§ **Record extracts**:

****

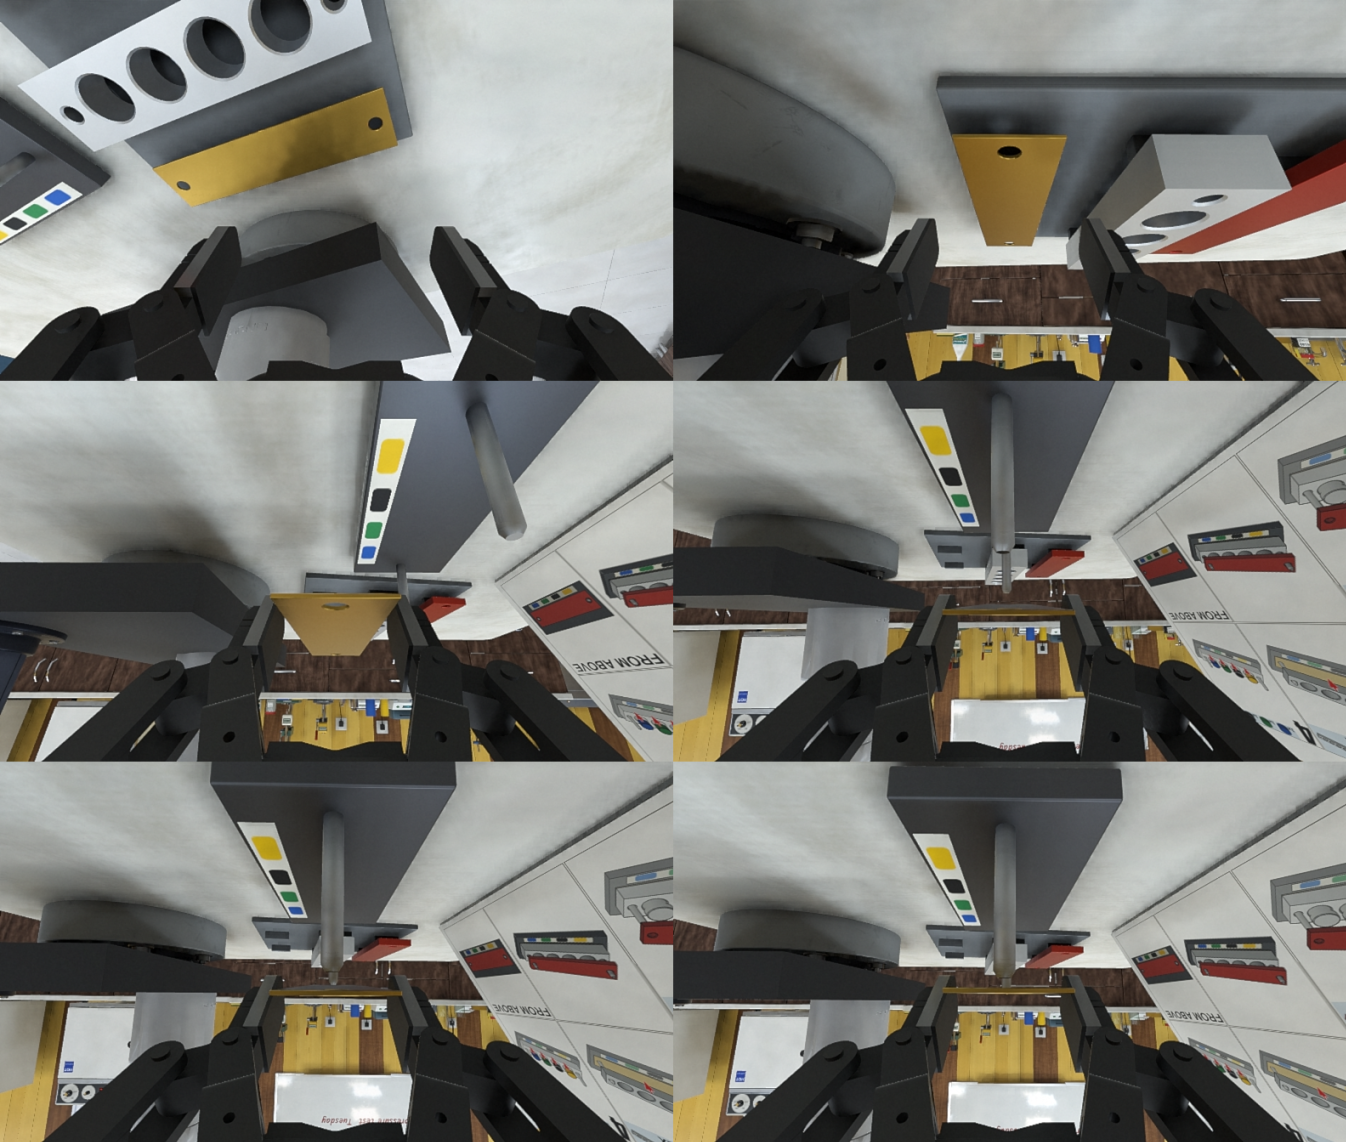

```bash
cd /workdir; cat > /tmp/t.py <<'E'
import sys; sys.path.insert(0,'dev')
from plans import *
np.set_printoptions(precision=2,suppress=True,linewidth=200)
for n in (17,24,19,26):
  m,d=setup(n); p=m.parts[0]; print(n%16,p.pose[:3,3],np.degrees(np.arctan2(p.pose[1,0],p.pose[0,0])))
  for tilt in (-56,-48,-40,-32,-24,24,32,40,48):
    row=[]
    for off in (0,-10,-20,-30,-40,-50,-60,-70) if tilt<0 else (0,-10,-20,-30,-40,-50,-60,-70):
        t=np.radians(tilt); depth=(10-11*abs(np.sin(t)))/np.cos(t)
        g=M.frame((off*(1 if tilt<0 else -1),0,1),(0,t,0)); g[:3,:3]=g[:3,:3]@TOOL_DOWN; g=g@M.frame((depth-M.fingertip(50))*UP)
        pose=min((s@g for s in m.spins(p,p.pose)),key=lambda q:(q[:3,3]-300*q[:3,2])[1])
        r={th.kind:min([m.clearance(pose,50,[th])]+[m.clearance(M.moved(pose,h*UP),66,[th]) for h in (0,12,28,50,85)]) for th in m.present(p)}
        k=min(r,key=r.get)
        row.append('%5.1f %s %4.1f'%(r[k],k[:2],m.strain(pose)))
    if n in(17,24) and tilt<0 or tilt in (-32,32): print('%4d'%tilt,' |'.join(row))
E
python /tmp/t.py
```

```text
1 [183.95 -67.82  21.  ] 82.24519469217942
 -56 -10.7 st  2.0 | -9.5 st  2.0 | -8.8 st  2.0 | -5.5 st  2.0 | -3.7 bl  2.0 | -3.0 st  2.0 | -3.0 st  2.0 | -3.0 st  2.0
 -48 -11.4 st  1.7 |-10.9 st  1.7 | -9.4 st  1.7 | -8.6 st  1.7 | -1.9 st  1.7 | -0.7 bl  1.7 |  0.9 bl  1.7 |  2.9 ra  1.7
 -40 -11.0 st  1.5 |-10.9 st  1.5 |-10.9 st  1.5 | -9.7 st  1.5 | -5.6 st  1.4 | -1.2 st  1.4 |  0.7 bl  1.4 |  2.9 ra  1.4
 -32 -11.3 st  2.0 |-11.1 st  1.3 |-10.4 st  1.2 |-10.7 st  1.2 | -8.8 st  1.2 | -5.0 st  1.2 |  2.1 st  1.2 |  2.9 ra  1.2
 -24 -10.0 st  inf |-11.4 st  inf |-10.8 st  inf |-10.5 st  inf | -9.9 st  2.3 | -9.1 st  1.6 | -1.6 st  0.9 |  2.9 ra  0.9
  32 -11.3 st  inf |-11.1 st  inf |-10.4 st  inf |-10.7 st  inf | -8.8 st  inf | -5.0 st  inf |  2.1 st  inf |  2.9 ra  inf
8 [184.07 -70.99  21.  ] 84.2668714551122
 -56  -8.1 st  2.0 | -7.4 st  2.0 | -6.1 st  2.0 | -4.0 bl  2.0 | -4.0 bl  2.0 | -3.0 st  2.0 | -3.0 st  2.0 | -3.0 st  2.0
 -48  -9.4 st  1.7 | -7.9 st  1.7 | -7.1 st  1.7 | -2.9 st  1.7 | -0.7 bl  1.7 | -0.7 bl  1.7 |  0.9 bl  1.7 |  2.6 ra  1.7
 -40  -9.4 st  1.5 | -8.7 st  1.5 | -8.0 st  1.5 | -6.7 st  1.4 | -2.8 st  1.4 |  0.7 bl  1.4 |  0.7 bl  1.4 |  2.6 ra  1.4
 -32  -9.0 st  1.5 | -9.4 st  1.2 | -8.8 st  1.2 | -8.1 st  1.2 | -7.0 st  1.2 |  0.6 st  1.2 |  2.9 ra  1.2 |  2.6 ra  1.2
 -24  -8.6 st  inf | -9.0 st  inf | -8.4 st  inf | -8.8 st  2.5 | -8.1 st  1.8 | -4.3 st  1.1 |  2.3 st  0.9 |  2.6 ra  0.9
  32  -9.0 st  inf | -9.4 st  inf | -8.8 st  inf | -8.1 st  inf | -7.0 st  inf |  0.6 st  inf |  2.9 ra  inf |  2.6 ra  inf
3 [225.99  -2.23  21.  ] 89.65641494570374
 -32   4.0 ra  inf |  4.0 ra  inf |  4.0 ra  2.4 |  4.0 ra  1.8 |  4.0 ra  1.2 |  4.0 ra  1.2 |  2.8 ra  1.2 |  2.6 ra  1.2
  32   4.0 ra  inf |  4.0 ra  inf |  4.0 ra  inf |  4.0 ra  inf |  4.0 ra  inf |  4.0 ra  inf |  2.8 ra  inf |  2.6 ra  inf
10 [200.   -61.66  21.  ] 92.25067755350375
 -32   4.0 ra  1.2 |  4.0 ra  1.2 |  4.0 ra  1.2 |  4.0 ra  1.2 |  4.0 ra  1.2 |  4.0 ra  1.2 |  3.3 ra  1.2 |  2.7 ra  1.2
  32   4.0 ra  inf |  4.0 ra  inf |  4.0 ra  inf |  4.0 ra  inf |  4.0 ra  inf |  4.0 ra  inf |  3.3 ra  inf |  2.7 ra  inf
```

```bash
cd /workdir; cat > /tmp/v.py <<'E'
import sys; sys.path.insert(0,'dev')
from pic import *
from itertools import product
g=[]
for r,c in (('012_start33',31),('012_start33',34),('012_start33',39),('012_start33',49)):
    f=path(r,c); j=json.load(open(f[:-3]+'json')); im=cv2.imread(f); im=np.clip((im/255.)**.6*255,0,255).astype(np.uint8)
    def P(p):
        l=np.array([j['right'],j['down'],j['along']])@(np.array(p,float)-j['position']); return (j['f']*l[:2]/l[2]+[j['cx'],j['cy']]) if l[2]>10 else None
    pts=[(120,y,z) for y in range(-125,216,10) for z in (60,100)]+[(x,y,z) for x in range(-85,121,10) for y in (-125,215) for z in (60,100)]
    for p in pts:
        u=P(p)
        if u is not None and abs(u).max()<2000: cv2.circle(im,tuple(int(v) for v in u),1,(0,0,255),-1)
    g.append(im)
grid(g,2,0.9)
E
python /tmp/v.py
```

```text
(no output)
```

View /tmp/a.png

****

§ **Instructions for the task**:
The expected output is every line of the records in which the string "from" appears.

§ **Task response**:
from plans import *
from pic import *
from itertools import product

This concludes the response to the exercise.